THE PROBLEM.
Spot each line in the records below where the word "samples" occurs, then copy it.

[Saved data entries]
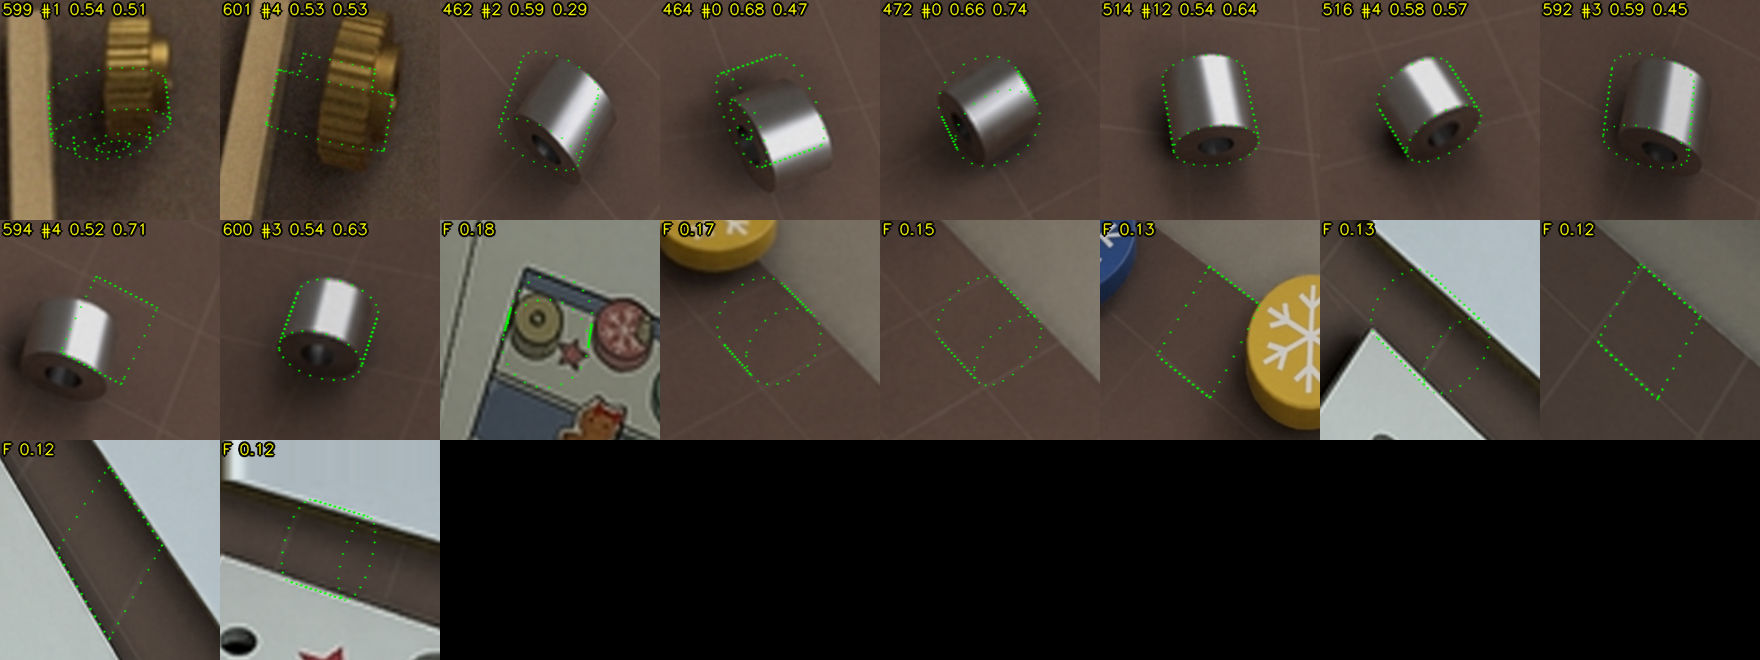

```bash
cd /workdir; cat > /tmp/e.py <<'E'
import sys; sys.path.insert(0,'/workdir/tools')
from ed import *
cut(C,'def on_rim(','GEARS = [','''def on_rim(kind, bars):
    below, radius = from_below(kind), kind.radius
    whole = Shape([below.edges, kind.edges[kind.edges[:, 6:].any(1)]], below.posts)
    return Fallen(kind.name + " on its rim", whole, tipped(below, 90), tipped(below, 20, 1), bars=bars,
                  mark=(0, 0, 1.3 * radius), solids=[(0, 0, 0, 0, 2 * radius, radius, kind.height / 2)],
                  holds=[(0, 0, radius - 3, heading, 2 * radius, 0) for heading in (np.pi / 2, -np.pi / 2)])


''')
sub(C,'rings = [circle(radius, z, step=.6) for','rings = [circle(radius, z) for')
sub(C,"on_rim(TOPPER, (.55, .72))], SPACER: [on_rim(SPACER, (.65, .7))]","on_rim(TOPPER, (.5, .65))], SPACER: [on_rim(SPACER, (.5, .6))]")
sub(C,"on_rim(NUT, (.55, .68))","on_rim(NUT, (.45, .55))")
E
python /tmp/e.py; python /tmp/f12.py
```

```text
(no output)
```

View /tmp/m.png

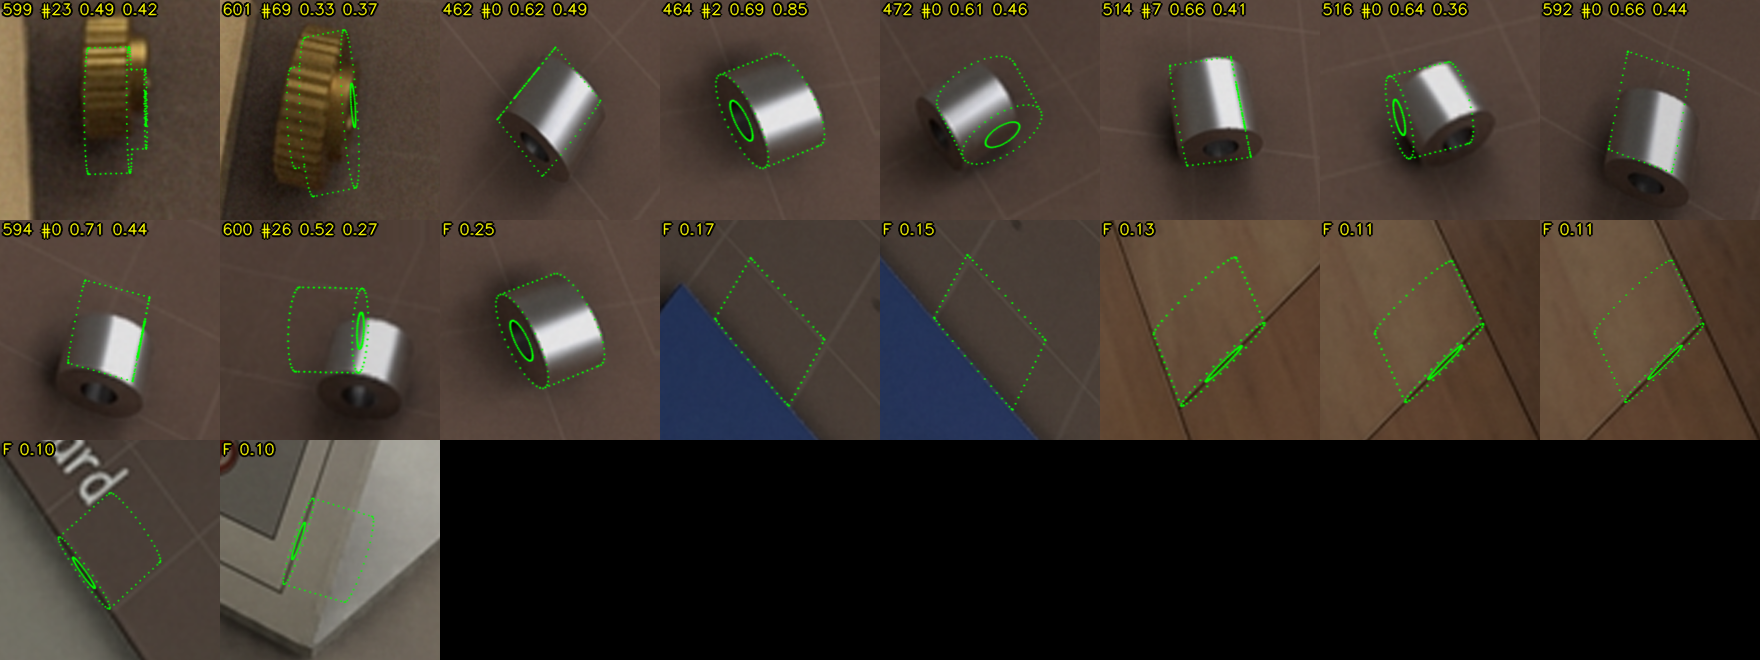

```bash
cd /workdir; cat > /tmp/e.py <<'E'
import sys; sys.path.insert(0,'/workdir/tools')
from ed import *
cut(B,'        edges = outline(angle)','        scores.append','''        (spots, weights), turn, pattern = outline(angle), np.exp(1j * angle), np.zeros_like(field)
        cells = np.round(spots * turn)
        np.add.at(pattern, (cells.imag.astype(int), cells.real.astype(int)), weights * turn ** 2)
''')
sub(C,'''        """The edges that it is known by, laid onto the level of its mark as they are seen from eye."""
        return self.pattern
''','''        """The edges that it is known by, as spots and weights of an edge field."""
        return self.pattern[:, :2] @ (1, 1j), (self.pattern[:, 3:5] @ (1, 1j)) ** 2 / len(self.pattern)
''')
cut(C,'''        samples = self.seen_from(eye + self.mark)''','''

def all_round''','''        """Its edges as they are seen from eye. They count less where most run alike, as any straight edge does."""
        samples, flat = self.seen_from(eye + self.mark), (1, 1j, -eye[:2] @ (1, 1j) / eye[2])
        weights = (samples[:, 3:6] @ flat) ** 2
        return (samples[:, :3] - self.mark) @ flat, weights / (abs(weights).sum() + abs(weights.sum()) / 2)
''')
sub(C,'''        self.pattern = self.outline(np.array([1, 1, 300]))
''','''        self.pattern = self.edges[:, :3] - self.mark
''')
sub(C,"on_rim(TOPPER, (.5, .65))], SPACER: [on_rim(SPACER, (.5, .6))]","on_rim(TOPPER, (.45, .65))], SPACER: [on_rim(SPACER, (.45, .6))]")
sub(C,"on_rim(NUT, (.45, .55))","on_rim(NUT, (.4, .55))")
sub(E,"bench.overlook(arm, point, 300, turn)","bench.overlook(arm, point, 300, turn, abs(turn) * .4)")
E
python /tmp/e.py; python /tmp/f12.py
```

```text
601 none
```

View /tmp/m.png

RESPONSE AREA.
cut(C,'''        samples = self.seen_from(eye + self.mark)''','''
        samples, flat = self.seen_from(eye + self.mark), (1, 1j, -eye[:2] @ (1, 1j) / eye[2])
        weights = (samples[:, 3:6] @ flat) ** 2
        return (samples[:, :3] - self.mark) @ flat, weights / (abs(weights).sum() + abs(weights.sum()) / 2)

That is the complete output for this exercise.